基礎編(Q1-Q6) / 測定編(Q1-Q13) / 統計分析編(Q1-Q3) / 論文投稿編(Q1-Q6)
お知らせ(2005年9月7日)
「心理学のための事象関連電位ガイドブック」が北大路書房から出版されました(191ページ,税込¥3,675)。このページの内容を拡充し,ERPの基礎知識と方法論を学部生・大学院生向けに平易に解説した参考書です。ぜひ一度ご覧ください。
基礎編
Q1.ERPは何を反映しているのですか?
Q2.得られたデータはどのように解釈するのですか?
Q3.ERPの「成分」とは何のことですか?
Q4.ERPはどのような研究に用いられていますか?
Q5.ERPはその他の脳機能測定法とはどのように違うのですか?
Q6.ERP研究のための必読文献はありますか?
心理生理学会(Society for Psychophysiological Research: SPR) から「人間の事象関連電位を認知研究に利用するためのガイドライン:記録の標準規格と発表の基準 (Guidelines for using human event-related potentials to study cognition: Recording standards and publication criteria)」が2000年に発表されました。その題名から分かるように,このガイドラインには記録や分析の技術的側面だけでなく,ERPの研究報告が科学論文として認められるために必要な条件が詳しく述べられています。SPRのホームページからダウンロードできます(PDF形式 207 KB)。その概要は私の個人的なメモ (PDF形式 37 KB)で分かります。また,SPRの許可を得て全訳したものを「心理学のための事象関連電位ガイドブック」の付録に収載しています。
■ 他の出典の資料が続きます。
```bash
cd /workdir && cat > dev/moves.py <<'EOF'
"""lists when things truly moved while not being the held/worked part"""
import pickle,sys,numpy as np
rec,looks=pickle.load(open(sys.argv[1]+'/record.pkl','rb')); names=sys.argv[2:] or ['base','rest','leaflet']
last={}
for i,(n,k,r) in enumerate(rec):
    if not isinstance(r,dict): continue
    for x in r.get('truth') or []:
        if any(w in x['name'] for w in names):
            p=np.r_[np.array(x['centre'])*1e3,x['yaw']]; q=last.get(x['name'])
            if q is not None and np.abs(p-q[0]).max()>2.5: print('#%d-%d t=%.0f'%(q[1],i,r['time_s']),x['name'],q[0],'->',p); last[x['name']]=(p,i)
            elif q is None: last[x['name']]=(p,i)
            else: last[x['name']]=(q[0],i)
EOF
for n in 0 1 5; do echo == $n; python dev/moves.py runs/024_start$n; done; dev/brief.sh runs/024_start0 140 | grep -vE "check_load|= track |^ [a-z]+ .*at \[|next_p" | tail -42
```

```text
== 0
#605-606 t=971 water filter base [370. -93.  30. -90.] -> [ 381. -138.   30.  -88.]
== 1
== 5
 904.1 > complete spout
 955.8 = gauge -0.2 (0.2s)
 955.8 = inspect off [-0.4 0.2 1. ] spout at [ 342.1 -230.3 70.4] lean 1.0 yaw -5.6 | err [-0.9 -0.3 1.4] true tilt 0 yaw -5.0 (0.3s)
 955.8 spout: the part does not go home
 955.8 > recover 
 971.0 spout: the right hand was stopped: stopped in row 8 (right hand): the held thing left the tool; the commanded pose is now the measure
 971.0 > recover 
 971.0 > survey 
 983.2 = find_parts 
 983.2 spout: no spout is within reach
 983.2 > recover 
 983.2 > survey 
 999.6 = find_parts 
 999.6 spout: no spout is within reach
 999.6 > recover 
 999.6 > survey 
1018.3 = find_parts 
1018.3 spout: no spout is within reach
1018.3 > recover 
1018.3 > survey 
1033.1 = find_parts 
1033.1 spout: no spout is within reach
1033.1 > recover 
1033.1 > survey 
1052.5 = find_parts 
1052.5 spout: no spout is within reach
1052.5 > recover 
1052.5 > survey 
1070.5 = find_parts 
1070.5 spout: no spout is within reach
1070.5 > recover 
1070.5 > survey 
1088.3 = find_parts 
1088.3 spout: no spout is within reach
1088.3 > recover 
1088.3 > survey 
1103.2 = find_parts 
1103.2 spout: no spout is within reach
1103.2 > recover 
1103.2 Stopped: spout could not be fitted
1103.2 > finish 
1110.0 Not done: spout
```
これに先だって,1993年には,「研究文脈における脳電位活動の記録と量的分析のためのガイドライン(Guidelines for the recording and quantitative analysis of electroencephalographic activity in research contexts)」が発表されています。自発的に生じる背景脳波を測定・分析するときの注意点が述べられています。この論文も,SPRのホームページからダウンロードできます(印刷物をスキャンしたPDFファイル 1.3 MB)。
最近出版された洋書として,
Handy, T. C. (Ed.). (2005). Event-related potentials : A methods handbook.. Cambrige: MIT Press.[Amazon.co.jp ]
Luck, S. J. (2005). Introduction to the event-related potential technique. Cambrige: MIT Press.[Amazon.co.jp]
があります。特に後者は,視覚ERPの研究で有名な研究者が単著で書いた優れた入門書です。この本が出ることを知っていたら,私は自分で本を書かずに,この本を翻訳したでしょう。
ERPを含む脳の電気活動についての最近の本に,
があります。Nunezによる名著(1981年)の改訂版です。必読ではないですが,詳しく知りたいときに参照するといいでしょう。
測定編
Q1.どのような電極を使ったらいいですか?
銀-塩化銀(Ag/AgCl)電極の電気特性がよいと一般に言われています。このほかにも,スズ(Sn,tin)電極,銀(Ag)電極などが使われていますが,これらは短い時定数(0.3秒)で記録する通常の脳波向けです。ERPのような緩やかな電位変化を長い時定数で記録するときには,Ag/AgCl電極を使うのが定番になっています。現在のAg/AgCl電極は焼結(sintered)タイプが主流で,壊れにくく,手入れも簡単です。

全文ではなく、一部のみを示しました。